Whiskered channel catfish flown over from Mississippi will soon become part of the daily diet of the people of the Ivory Coast. Ivoirians are voracious fish eaters. But despite a long Atlantic coastline, the country imported 153,000 tons of fish, representing 56 percent of consumption, in 1985. US-based Aquaculture Technologies Ltd. is launching the country's first industrial fish farm project. It will produce 22,000 tons of catfish - or 8 percent of the country's needs.
Throughout West Africa, foreign businessmen are taking a second look at economic prospects - and are encouraged by more liberal trade and investment policies. An African tour by Secretary of State George Shultz last January briefly brought the region into the American spotlight.
Shultz visited four West African countries - Ivory Coast, Nigeria, Liberia, and Senegal - during his six-nation African tour. This was followed by increased US diplomatic efforts to promote US business with West Africa as part of the policy of development through the private sector.
American agricultural technology, for instance, was on display in early May at a three-day trade fair in Abidjan - the first US trade fair in sub-Saharan Africa.
``American farm technology could assist the government as it switches from extensive to intensive farming and diversifies crops,'' says Dennis Kux, US ambassador to the Ivory Coast.
The decline of the US dollar has made US suppliers of agricultural equipment and machinery more price competitive, he added.
The $2.5 billion-a-year Ivoirian market has traditionally been dominated by France. But European and US exporters have since independence steadily eroded the French market share from over 60 percent to 32 percent. The US is now the second major supplier, providing about $100 million a year of petroleum and food products, equipment and machinery.
About 60 US firms are based in Abidjan with investments of some $1 billion, mainly in petroleum, manufacturing, and in financial services.
Some US companies, such as Eveready Batteries (a division of Ralston Purina), use Abidjan as a base for exporting to the 40 million consumers of the six nations in the French West African Economic Community.
Exports have been restricted, however, by import licenses introduced to protect local battery manufacturers, notes Tom McCubbin, Eveready's Ivory Coast managing director. In Anglophone countries with non-convertible currencies, problems arise trying to confirm letters of credit.
Douglas Leavens, vice-president of Chase Manhattan Abidjan, adds that improved and more flexible credit facilities offered by the US Export-Import Bank would help US businessmen.
Eveready adopted an export-oriented marketing strategy because of the small size of the 10-million consumer Ivoirian market. For this reason US trade officials are trying to attract mainly small-scale American investors.
One initiative was a 27-member trade and investment mission of small businessmen last January led by the Los Angeles Mayor Tom Bradley.

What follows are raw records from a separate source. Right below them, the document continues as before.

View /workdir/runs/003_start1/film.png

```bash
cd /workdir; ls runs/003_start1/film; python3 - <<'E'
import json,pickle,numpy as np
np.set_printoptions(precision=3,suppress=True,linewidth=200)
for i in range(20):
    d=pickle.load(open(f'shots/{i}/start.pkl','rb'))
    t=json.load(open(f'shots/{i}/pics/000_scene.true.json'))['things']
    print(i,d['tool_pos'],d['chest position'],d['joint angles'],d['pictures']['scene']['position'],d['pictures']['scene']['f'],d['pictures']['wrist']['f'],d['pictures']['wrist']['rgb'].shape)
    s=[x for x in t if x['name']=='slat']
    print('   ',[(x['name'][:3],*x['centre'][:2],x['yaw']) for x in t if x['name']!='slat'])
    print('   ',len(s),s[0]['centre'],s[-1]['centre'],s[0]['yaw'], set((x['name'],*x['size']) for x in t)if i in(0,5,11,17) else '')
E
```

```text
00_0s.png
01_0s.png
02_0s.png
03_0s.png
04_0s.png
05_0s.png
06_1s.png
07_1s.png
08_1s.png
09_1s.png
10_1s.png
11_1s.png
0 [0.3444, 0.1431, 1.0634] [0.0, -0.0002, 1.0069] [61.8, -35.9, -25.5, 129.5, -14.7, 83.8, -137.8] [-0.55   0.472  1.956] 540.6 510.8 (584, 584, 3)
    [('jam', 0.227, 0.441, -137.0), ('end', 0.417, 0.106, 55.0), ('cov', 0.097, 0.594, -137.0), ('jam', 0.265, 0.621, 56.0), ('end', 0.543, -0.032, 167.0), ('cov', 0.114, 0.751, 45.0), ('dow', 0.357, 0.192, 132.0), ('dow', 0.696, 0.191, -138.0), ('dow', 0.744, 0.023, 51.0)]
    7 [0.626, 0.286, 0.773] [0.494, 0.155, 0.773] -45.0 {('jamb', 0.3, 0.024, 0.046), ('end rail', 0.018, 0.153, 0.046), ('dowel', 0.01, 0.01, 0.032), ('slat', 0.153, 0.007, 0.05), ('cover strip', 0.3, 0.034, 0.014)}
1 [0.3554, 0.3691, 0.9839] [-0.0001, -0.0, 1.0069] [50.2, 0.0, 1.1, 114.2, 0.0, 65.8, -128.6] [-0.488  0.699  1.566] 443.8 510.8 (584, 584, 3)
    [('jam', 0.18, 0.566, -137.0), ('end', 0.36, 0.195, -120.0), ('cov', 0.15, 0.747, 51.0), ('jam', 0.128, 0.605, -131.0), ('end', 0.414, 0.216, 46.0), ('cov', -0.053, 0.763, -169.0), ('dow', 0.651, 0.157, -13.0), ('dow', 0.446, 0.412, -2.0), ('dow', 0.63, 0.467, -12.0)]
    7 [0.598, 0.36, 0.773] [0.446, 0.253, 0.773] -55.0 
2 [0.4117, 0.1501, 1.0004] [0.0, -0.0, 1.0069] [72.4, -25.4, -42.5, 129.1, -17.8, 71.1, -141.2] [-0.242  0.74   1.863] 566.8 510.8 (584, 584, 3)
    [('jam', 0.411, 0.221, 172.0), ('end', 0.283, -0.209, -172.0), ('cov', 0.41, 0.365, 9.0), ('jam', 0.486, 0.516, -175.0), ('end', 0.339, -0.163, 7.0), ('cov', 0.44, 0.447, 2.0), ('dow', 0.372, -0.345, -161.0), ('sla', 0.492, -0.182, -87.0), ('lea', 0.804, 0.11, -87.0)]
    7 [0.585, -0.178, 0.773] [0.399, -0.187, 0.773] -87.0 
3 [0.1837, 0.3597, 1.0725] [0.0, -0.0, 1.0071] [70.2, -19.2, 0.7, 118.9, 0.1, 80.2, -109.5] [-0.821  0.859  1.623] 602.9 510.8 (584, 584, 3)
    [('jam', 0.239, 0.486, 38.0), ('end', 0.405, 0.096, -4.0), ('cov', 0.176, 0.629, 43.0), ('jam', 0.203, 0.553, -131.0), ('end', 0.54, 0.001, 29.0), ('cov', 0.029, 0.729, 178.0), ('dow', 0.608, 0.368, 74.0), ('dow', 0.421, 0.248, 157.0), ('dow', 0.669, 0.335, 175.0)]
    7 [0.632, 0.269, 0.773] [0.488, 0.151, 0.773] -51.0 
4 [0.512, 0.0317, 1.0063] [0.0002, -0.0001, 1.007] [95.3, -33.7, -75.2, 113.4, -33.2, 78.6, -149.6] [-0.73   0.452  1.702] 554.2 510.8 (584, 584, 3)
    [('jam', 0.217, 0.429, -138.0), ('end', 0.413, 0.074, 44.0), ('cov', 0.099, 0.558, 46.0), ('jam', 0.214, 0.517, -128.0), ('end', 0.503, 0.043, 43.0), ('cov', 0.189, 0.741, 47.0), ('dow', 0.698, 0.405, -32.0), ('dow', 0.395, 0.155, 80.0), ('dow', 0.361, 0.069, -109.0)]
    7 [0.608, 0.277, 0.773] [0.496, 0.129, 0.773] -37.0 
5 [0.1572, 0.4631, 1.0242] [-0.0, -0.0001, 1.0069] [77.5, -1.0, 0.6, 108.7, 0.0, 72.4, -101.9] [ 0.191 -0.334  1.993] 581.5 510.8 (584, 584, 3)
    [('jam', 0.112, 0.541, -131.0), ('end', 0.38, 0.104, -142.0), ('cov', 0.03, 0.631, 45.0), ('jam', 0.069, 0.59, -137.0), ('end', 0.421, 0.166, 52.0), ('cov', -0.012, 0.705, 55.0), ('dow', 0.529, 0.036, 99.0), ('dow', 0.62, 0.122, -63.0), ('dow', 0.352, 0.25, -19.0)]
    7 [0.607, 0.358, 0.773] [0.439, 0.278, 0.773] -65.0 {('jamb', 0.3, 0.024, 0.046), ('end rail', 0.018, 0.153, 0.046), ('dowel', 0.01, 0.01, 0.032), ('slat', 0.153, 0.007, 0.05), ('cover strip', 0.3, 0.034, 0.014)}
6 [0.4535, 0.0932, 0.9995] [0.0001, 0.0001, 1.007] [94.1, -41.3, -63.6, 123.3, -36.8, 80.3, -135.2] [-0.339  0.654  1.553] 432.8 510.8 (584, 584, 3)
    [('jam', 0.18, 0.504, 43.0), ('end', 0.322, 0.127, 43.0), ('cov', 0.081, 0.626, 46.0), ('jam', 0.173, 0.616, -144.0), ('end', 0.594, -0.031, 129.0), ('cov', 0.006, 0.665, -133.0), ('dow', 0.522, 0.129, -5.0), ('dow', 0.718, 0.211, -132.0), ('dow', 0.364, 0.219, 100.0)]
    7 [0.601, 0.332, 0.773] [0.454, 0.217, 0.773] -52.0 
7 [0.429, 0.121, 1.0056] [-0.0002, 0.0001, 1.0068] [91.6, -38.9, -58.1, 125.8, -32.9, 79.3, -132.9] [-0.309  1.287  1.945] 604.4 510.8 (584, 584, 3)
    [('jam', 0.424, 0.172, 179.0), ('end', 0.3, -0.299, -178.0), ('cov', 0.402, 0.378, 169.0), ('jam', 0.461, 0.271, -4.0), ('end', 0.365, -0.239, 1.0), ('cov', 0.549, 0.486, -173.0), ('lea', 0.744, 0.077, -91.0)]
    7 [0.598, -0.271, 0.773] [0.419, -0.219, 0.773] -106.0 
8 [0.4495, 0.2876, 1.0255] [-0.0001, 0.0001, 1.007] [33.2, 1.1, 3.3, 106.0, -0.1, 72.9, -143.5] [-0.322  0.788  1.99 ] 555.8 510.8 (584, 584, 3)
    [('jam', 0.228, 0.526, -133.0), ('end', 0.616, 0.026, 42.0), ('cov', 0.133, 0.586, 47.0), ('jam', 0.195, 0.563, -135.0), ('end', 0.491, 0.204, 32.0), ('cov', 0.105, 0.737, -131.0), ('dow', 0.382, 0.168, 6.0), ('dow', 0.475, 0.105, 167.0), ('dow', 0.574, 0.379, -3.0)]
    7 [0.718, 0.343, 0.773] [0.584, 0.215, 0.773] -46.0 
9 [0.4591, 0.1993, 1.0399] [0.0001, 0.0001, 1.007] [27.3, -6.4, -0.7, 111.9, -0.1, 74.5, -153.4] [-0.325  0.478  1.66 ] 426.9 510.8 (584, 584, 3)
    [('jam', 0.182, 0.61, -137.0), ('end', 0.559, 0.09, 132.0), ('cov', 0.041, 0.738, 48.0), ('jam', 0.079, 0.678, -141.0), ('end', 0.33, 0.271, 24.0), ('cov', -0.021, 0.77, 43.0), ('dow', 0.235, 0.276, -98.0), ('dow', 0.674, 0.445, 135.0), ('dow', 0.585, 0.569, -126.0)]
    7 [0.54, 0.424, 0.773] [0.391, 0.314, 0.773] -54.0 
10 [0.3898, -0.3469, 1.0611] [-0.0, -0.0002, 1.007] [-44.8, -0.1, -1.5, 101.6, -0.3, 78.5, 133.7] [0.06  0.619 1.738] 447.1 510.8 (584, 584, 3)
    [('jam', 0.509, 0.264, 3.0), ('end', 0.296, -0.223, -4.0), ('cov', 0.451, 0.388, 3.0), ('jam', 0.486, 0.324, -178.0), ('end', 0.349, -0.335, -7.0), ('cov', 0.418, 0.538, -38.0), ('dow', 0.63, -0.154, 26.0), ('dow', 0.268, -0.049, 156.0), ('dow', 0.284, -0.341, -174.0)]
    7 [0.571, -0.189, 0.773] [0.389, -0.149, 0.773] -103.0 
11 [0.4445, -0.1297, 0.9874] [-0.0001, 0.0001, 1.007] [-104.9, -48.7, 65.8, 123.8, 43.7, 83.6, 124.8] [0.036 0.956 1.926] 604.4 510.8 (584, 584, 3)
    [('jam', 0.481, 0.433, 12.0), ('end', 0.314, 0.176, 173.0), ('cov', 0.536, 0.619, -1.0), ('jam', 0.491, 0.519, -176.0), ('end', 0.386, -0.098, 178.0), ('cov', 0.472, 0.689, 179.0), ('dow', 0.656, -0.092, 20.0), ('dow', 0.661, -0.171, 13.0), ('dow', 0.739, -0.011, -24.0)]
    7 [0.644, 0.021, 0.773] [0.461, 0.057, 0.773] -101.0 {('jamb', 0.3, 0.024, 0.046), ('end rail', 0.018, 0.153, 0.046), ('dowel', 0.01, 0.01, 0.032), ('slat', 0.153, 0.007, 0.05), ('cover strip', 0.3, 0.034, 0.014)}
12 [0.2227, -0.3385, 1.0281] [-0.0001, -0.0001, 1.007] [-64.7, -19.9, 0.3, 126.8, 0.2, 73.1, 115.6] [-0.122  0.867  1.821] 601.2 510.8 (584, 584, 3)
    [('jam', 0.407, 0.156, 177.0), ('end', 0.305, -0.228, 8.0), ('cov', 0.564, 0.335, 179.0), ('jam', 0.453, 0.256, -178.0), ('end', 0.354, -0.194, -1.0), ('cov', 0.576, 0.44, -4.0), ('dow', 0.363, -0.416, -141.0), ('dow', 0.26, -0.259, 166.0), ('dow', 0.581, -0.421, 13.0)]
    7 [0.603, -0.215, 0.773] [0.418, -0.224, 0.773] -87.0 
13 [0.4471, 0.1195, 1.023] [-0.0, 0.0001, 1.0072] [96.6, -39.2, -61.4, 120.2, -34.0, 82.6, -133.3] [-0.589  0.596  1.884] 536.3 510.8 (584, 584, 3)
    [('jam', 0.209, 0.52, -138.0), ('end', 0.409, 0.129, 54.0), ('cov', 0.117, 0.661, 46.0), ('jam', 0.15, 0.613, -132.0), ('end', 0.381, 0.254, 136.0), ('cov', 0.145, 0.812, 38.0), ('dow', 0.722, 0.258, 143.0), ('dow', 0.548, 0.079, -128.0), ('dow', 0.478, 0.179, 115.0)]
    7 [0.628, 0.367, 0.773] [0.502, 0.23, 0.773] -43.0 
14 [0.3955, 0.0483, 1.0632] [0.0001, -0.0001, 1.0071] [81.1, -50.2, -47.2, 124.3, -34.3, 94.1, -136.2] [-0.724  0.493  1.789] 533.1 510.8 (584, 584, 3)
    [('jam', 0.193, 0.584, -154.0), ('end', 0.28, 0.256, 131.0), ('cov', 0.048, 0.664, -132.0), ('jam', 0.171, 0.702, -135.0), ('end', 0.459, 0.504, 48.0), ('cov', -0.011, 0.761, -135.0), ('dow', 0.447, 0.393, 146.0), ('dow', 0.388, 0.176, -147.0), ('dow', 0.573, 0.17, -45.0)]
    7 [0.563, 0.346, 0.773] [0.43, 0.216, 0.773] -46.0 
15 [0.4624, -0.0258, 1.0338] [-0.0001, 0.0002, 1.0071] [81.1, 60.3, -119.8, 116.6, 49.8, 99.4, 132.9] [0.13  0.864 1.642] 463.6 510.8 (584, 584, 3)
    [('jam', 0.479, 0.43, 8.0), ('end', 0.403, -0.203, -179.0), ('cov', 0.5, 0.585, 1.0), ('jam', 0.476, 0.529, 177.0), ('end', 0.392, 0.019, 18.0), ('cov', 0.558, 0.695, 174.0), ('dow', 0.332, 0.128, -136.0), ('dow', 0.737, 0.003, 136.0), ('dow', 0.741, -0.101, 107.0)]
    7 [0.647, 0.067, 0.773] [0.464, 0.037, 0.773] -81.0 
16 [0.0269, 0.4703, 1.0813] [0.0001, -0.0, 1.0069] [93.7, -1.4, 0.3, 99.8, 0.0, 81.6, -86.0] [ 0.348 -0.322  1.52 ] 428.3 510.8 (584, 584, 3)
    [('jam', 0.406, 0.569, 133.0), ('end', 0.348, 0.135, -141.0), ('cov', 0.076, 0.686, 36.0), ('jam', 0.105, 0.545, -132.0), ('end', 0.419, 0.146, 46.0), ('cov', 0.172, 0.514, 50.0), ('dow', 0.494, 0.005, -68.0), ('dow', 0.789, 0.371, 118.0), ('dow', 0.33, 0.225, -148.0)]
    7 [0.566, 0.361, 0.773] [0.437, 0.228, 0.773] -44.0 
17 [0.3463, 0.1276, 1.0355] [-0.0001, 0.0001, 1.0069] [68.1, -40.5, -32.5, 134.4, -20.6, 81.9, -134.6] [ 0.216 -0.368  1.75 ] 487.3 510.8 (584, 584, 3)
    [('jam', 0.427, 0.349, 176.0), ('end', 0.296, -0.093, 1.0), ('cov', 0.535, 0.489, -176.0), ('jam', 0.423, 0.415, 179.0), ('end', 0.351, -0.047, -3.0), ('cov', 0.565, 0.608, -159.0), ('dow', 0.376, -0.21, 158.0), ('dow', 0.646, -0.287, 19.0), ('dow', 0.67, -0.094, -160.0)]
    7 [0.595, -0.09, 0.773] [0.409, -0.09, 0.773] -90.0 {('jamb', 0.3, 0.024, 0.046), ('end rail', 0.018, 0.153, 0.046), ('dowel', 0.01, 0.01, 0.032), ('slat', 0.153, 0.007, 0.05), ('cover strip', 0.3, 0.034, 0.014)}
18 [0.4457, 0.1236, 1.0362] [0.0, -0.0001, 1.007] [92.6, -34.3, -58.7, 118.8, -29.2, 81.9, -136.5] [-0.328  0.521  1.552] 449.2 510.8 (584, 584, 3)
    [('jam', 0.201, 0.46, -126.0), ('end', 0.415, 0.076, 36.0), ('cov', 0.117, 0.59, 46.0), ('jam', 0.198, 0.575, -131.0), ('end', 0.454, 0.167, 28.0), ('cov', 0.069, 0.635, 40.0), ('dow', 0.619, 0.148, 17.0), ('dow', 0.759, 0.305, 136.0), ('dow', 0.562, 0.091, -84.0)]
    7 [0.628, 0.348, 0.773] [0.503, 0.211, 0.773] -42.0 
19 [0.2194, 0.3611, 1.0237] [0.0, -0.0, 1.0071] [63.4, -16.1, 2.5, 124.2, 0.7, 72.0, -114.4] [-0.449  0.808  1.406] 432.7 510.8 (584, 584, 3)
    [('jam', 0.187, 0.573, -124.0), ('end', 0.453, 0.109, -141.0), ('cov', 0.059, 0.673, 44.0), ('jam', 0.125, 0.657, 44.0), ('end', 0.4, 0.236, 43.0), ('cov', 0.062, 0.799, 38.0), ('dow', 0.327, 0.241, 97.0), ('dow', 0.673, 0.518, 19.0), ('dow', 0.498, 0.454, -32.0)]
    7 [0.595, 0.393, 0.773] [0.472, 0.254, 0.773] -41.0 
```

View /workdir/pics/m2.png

Another example at the Abidjan trade fair was Samir Lahiri, president of Roll Form Corporation, a small metal working company based in Limerick, Penn. Mr. Lahiri said he had made ``useful contacts'' for setting up a $1 million joint venture providing about 30 jobs.
The US ambassador to Nigeria, Princeton Lyman, believes that prospects are improving in Anglophone West African countries. Speaking to members of the American Chamber of Commerce in Abidjan recently, he said this was due to important structural adjustment programs which have ``a greater pragmatism and respect for the private sector.''
The US trade deficit with sub-Saharan Africa totals some $6 billion, one third of which is with Nigeria, Ghana, and Liberia. Mr. Lyman warned that the deficit with Nigeria, the largest black African trading partner, is likely to increase ``dramatically'' in 1987 following the country's banning of wheat imports.
Lyman singled out Nigeria for special mention. ``Just over a year ago, Nigeria was not thought of kindly in international financial circles,'' he reminded listeners. Since then, it has adopted ``one of the most fundamentally sweeping structural adjustment programs on the continent.'' If adhered to, the Nigerian program could be a showcase for market-oriented policies and economic adjustment in Africa.
``Nigeria will earn at least $5 billion in foreign exchange every year and will spend every bit of it,'' Lyman said. ``That is unique in Africa and filled with opportunity.''
Veteran US businessmen, however, remain cautious about business prospects in Nigeria and other Anglophone countries. For instance, a tight Nigerian monetary policy has caused a liquidity crunch and sharp contraction of the local market. The new, more liberal tariff policy is forcing many local manufacturers out of business. Smuggled goods continue to undercut local products, while corruption remains a major obstacle for businesses.
The survivors still have to battle with complicated, time consuming customs procedures to import legally. Most of all businessmen are concerned about getting paid for their goods and services.
But despite all the hassles, there is mounting US business interest.